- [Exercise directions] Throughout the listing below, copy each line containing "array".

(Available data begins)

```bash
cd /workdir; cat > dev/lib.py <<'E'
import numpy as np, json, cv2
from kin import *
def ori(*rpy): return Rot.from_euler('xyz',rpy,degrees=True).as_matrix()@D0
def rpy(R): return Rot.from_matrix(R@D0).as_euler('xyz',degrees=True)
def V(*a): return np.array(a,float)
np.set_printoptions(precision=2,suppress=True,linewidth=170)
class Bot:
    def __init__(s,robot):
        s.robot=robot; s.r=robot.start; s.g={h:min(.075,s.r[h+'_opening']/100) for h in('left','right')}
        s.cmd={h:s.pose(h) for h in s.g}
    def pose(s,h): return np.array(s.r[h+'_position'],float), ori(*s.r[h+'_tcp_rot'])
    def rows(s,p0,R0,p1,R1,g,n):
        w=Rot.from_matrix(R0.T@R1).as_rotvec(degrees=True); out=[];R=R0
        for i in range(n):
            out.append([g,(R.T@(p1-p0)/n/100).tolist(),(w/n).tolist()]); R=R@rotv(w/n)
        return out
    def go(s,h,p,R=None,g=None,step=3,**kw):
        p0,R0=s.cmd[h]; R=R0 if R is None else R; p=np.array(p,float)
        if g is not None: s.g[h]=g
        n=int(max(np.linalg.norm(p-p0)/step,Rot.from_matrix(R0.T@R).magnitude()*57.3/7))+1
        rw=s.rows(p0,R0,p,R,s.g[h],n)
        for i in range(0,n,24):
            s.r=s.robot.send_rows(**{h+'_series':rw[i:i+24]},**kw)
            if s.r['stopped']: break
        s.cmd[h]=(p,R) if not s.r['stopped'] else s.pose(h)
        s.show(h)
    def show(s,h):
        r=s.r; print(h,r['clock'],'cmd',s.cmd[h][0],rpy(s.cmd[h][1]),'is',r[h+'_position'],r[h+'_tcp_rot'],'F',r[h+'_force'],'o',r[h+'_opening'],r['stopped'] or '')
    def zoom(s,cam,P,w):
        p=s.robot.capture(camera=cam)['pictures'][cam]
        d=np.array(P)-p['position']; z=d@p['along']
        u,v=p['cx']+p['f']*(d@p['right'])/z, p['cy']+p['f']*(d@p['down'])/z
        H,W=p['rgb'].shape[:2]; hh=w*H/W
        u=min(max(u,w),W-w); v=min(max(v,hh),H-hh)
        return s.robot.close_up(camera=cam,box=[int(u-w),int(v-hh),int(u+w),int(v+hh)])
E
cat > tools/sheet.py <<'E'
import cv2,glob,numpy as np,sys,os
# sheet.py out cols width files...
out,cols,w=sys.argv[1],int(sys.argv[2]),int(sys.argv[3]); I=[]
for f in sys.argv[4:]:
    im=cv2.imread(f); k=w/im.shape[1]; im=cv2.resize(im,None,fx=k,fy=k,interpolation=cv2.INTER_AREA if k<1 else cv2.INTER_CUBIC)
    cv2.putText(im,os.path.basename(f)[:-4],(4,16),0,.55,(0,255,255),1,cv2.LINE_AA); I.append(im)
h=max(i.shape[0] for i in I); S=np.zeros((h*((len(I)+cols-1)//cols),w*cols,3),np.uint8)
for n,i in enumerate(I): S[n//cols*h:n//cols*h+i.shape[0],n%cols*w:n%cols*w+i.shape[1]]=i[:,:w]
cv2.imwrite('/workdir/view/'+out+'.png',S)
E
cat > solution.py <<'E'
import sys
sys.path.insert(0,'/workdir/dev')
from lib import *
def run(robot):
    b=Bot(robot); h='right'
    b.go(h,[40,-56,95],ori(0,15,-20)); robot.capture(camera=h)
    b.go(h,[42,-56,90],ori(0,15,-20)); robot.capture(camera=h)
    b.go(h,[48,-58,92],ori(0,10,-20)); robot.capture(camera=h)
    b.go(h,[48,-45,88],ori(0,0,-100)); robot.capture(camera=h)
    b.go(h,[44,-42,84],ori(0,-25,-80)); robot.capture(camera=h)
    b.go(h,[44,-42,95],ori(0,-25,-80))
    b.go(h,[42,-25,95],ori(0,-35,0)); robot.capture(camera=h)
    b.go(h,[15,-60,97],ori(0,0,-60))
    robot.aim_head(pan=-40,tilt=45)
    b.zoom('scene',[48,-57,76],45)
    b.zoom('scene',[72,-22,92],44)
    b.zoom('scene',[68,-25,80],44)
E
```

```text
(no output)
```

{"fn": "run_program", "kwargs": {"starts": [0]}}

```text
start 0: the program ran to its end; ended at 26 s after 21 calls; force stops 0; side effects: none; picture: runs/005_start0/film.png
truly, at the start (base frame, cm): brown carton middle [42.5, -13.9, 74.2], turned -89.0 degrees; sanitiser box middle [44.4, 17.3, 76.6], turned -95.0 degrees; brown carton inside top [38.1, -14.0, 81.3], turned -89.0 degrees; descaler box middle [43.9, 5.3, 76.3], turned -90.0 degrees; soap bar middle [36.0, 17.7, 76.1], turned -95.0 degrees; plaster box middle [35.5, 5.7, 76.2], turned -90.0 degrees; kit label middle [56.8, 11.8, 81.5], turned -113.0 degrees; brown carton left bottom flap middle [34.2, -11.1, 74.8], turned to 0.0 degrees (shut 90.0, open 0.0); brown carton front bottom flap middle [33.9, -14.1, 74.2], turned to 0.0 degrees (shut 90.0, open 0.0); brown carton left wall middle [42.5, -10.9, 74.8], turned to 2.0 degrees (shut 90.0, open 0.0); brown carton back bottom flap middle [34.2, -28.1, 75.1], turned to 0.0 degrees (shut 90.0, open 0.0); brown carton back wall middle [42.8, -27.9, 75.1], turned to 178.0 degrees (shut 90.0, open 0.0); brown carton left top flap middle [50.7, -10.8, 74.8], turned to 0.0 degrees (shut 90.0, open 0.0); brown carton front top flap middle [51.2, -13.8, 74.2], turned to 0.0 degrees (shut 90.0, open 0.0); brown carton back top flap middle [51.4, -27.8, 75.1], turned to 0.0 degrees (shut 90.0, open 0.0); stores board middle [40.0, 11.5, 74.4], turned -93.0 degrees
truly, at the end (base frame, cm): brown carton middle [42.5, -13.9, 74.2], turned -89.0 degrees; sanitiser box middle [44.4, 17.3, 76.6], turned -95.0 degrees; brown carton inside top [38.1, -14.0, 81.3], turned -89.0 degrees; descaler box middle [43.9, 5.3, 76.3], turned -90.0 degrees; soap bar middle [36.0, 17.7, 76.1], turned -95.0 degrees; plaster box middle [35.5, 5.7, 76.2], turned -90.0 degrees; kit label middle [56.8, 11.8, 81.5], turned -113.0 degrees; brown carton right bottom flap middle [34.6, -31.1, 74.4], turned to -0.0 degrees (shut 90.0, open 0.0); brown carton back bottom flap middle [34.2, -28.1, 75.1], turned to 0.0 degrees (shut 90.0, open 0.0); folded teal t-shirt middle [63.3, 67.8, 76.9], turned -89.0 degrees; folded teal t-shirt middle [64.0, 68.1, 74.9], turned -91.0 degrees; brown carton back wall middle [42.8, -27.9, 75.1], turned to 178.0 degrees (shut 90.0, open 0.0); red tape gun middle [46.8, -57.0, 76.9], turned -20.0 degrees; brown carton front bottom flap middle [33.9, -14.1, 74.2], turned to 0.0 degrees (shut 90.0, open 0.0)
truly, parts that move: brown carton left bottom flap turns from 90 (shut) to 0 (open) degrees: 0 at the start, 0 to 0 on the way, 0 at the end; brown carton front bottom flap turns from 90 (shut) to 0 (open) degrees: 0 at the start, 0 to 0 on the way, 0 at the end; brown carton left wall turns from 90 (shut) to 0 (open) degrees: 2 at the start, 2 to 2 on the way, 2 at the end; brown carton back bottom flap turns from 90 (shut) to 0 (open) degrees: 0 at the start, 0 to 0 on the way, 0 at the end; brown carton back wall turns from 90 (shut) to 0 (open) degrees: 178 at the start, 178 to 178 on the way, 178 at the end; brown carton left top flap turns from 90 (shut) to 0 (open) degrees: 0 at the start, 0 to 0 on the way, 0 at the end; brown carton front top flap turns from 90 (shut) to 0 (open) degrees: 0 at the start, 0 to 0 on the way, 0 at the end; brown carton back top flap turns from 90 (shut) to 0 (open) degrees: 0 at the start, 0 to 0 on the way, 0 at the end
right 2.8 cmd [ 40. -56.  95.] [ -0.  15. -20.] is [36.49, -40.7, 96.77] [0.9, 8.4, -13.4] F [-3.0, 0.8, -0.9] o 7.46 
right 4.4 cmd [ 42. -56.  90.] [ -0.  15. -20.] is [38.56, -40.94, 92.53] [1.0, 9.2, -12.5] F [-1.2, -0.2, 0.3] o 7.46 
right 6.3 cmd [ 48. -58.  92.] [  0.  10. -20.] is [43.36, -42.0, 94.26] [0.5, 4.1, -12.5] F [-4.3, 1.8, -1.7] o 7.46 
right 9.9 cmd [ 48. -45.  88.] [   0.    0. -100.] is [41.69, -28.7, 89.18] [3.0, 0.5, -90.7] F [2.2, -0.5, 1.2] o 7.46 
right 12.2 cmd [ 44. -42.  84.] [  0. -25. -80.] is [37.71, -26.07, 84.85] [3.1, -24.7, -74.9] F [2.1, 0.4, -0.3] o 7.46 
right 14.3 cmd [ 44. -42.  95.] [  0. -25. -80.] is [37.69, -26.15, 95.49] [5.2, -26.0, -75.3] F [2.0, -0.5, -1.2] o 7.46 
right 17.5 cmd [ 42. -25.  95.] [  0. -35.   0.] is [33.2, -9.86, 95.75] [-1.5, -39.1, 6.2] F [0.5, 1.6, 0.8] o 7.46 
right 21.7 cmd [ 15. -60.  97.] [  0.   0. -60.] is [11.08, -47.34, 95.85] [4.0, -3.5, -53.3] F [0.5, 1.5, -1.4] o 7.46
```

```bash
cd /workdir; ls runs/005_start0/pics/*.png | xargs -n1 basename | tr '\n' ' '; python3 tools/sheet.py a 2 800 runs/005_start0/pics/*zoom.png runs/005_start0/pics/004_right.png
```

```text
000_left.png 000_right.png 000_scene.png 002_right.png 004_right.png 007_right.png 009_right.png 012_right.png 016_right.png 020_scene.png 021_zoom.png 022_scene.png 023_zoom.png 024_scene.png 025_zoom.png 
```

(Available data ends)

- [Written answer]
def V(*a): return np.array(a,float)
    def pose(s,h): return np.array(s.r[h+'_position'],float), ori(*s.r[h+'_tcp_rot'])
        p0,R0=s.cmd[h]; R=R0 if R is None else R; p=np.array(p,float)
        d=np.array(P)-p['position']; z=d@p['along']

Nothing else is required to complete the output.